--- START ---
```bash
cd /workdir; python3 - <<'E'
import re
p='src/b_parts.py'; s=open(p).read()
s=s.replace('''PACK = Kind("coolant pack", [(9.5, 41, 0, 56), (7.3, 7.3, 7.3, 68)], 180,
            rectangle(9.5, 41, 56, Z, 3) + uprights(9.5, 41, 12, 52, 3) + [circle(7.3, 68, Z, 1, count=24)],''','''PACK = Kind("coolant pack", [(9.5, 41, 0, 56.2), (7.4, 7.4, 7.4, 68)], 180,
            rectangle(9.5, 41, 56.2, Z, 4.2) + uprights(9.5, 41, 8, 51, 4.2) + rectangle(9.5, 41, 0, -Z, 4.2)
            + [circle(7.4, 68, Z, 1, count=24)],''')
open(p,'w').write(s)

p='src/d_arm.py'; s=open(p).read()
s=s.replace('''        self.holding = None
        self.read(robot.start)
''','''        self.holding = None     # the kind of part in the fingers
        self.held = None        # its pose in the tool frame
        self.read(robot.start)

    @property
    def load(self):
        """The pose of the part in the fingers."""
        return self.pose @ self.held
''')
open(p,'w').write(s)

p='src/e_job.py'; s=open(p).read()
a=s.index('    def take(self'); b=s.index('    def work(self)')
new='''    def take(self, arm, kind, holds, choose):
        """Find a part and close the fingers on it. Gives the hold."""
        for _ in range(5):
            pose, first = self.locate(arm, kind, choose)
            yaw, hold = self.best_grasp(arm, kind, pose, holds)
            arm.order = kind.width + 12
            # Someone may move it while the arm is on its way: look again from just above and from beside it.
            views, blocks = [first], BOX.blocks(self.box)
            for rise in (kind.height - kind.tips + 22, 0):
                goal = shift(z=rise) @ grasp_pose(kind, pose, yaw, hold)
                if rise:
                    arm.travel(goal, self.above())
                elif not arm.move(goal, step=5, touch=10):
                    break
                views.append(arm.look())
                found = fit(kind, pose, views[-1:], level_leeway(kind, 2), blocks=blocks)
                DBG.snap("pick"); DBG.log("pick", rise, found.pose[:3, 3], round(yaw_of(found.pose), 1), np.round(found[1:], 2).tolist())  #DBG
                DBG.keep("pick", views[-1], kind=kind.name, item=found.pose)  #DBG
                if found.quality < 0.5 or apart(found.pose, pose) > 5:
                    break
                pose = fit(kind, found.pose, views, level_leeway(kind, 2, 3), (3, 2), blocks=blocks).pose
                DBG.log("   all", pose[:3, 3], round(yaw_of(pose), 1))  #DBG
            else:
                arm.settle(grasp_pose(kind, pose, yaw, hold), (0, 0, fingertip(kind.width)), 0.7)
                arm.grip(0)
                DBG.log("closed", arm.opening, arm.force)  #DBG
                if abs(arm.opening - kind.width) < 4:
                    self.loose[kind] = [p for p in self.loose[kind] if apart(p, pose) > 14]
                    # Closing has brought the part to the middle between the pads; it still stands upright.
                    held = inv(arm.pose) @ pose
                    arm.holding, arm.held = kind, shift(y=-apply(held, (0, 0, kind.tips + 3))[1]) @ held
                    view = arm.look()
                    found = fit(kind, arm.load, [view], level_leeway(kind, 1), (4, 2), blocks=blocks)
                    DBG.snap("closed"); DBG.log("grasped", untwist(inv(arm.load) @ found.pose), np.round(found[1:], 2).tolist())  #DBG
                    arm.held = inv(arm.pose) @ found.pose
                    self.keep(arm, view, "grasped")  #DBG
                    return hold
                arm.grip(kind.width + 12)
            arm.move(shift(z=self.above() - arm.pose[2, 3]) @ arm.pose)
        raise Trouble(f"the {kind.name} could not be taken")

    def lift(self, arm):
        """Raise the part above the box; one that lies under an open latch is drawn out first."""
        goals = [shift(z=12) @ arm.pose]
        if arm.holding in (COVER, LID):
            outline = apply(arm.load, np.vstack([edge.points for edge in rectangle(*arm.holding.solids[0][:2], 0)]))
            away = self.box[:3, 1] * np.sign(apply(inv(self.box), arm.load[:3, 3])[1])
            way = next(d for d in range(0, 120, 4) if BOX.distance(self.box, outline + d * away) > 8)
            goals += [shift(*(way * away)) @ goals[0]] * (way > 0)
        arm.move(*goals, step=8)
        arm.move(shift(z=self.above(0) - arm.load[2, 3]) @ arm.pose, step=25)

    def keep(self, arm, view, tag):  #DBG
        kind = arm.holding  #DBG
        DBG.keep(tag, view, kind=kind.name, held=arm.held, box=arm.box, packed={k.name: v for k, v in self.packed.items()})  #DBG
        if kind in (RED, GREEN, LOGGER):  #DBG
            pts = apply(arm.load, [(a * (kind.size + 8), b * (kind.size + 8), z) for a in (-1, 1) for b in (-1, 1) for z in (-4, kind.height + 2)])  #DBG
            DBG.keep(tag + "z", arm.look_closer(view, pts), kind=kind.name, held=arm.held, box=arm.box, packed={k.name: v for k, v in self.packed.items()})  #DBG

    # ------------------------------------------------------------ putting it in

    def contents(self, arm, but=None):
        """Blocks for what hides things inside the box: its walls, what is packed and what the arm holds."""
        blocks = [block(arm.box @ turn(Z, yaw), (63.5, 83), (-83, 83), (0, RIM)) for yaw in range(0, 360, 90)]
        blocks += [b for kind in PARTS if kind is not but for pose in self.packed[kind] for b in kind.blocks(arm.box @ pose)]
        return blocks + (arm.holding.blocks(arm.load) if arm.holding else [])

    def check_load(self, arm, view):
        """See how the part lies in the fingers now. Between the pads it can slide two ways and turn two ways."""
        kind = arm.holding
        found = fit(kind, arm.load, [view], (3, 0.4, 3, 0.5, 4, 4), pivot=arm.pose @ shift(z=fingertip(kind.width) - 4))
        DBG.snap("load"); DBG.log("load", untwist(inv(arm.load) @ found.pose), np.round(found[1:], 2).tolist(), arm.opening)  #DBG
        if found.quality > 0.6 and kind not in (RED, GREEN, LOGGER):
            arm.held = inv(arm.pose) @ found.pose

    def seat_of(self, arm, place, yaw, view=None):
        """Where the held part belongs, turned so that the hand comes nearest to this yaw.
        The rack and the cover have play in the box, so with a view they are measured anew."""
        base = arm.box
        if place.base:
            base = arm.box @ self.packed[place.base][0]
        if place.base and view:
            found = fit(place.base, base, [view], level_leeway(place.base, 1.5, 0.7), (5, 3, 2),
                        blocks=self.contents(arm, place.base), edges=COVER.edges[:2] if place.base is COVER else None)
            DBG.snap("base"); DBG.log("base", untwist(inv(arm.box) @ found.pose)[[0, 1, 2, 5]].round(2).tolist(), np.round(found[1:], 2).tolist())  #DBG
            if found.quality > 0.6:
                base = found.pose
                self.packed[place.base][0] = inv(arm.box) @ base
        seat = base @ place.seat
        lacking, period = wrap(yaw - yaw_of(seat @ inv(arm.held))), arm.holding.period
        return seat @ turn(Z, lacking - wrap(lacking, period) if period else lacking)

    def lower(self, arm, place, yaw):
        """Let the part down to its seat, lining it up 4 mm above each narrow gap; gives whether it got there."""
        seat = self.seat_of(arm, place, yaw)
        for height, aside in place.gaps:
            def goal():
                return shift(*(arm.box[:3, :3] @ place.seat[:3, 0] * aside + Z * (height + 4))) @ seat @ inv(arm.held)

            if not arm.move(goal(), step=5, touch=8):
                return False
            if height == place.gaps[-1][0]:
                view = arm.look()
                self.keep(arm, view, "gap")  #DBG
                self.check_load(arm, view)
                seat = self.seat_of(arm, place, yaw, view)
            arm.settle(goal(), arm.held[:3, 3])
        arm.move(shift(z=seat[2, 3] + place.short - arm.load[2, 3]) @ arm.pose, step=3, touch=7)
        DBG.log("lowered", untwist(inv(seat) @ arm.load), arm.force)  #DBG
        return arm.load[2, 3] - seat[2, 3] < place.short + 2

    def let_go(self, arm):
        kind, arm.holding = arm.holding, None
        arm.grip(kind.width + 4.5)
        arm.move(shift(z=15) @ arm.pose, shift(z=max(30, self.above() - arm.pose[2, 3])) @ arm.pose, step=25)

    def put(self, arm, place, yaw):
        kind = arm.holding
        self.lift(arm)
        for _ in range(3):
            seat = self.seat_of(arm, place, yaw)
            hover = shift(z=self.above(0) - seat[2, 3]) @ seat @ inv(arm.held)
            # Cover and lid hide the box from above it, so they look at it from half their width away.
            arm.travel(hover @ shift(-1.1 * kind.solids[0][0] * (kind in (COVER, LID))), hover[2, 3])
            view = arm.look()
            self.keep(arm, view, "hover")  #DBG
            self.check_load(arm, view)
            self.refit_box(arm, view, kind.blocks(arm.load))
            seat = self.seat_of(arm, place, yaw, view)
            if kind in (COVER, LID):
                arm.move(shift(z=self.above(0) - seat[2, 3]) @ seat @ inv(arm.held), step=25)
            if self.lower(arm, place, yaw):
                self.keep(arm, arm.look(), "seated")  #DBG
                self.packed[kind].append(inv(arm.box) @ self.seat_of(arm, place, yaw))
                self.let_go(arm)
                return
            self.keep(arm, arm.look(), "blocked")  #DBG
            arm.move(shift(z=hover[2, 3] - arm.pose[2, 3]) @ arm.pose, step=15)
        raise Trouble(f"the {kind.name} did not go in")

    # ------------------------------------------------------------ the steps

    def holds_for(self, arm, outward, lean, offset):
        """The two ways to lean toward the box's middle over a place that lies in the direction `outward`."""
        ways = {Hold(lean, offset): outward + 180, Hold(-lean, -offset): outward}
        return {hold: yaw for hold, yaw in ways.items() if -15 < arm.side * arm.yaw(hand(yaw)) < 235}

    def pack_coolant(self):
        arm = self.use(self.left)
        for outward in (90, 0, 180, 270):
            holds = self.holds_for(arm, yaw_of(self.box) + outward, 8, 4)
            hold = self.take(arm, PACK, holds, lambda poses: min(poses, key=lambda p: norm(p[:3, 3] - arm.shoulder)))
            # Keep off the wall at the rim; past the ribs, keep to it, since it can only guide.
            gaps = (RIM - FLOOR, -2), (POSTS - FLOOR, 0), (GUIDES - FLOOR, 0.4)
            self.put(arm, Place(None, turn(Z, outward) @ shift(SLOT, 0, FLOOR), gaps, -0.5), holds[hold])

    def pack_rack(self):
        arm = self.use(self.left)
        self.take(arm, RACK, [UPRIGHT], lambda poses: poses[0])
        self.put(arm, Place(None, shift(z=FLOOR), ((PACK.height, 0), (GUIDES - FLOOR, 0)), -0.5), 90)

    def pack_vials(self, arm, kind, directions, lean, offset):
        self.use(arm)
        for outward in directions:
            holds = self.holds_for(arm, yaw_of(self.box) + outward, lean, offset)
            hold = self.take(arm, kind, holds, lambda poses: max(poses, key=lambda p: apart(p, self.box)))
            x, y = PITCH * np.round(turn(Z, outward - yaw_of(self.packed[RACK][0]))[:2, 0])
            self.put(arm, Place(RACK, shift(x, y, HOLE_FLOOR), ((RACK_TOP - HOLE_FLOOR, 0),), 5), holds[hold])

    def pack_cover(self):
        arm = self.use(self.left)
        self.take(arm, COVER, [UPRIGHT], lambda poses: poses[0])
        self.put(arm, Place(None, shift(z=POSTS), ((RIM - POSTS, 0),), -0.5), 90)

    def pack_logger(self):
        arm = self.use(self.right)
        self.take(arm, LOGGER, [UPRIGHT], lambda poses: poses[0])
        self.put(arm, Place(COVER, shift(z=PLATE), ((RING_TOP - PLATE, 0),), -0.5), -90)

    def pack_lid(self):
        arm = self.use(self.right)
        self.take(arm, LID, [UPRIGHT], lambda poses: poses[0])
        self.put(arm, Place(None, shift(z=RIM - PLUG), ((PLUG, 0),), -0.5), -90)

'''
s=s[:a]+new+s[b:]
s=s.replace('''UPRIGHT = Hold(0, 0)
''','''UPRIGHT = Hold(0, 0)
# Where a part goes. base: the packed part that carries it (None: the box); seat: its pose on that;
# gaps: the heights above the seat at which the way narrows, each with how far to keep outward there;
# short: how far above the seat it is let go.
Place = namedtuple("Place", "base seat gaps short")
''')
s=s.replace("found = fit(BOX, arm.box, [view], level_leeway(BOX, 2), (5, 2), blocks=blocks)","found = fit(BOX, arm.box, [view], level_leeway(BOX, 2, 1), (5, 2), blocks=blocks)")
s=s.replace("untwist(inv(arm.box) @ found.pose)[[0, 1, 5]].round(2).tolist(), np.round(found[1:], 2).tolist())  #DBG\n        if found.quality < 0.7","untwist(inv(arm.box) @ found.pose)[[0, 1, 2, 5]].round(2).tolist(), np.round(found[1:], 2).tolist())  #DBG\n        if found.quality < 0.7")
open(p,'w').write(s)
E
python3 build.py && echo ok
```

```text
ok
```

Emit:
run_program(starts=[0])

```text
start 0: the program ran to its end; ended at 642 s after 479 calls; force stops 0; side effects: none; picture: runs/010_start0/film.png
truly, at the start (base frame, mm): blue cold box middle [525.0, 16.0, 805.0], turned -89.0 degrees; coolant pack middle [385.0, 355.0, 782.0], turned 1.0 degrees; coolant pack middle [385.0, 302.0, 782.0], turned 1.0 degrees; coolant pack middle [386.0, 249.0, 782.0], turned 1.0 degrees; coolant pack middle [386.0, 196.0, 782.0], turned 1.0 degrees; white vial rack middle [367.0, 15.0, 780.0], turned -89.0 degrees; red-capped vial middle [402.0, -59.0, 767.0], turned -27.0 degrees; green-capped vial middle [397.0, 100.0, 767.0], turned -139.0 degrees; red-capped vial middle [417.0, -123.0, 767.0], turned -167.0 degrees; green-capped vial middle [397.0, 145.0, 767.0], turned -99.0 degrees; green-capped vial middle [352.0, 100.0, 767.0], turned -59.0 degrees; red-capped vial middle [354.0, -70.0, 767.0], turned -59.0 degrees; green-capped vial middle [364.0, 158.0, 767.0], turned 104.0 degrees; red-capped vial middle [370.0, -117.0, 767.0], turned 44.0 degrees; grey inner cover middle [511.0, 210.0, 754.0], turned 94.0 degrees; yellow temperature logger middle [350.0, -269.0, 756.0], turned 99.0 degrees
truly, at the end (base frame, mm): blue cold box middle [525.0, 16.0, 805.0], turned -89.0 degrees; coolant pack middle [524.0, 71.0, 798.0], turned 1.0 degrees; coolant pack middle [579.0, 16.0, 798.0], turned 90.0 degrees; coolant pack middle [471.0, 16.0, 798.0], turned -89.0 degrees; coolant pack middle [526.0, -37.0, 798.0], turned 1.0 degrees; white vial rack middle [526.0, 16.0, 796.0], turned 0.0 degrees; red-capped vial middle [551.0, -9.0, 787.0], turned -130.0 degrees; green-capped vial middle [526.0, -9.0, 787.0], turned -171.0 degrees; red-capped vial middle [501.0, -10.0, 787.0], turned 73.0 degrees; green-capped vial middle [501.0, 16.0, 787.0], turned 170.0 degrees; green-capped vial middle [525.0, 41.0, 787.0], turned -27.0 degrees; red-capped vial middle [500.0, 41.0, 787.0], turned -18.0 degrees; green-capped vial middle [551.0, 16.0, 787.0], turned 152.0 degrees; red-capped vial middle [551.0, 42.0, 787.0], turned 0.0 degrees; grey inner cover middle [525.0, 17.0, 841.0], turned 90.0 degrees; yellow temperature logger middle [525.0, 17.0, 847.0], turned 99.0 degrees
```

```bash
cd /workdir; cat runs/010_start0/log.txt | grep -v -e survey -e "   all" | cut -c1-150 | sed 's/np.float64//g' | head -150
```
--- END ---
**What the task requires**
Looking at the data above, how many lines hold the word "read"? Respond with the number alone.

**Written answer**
5